How do you recognize a feed-related surge versus the other types? Feed-related surges can be somewhat rhythmic or totally erratic, with a cycle varying from a few seconds to as much as several minutes, depending on what is causing them. However, a feed surge is always a momentary decrease in output—never an increase in output. The periodic decrease in polymer entering the screw tends to pass through the screw as a unit or “slug” without much redistribution, and exits as a momentary reduction in output.

Even when the amount of polymer in the screw changes for a very short time, the motor load is similarly affected. For example, if you have a 10% surge as measured by a 10% drop in head pressure, there will be a similar change in motor load for a similar time interval. Of course there will be a time delay between the observed change in motor load and the change in output or surge. The motor load decreases as the reduction in polymer in the screw flights passes through the screw, but it is not observed in the head pressure until it exits the screw.

In the “old days” this was easily observed by watching the drop in motor load and the drop in head pressure on the analog instruments, and noting they had very similar percentage changes as well as a similar cycle. If you still have analog meters and no melt pump, you have all the information you need to observe a feed surge.

With the broad use of melt pumps and digital instruments, it is hard, if not impossible, to determine such a pattern unless you are continuously plotting these functions. As a result most processors will need a data logger with several channels to troubleshoot the cause of surging. The plot of a feed-section surge without a melt pump would look somewhat like the accompanying illustration.
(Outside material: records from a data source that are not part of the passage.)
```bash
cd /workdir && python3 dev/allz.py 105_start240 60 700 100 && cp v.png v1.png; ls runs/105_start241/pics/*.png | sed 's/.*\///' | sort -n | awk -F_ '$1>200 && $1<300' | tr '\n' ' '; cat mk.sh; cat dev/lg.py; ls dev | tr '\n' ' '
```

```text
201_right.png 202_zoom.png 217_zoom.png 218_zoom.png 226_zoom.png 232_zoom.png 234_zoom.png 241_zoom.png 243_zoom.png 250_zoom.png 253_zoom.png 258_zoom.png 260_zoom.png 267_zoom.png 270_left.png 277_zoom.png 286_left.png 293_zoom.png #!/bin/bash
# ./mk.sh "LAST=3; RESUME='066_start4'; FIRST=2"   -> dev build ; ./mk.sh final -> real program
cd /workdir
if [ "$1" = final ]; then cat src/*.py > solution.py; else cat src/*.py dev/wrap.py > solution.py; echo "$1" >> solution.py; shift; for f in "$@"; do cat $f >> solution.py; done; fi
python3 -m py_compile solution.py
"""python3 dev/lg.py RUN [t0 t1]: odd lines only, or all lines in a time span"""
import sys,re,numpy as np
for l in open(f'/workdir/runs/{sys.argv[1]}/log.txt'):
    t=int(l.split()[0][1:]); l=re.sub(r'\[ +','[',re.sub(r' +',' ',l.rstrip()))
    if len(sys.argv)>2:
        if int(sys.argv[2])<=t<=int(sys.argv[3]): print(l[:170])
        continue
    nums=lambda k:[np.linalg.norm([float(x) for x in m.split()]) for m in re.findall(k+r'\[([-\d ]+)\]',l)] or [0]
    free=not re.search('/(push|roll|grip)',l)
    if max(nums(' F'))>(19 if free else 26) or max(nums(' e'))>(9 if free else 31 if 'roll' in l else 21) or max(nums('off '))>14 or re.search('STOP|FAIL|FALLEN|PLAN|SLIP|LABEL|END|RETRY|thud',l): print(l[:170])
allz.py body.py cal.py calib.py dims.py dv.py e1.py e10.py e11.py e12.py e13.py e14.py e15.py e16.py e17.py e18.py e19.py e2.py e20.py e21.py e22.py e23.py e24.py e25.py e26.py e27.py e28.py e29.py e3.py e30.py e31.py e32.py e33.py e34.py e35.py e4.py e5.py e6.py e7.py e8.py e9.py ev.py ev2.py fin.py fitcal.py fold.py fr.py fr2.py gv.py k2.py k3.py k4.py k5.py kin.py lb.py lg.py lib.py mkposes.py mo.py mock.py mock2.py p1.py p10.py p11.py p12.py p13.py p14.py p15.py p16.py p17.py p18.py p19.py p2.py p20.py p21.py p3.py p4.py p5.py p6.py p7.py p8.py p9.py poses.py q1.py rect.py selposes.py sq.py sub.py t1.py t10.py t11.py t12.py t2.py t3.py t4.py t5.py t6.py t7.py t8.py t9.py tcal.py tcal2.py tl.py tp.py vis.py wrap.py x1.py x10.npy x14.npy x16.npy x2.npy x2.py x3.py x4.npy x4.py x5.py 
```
If you have a melt pump, you must produce this plot either under manual control of the pump speed or allow the extruder to drive the melt pump by turning the pump motor off and allowing the extruder to continue. Otherwise the drop in suction pressure behind the melt pump will cause the screw speed to change resulting in a motor-load change masking the whole thing. Surging is easily recognized with a melt pump, as you can see and hear the screw speed changing continuously, but you can’t tell what is causing it without some analysis.

Once you determine it is a feed surge, look in the area up to the feed section of the screw for the cause. If the surge does not follow the pattern shown then it is a result of one of the other causes of surging, which will be covered in another column.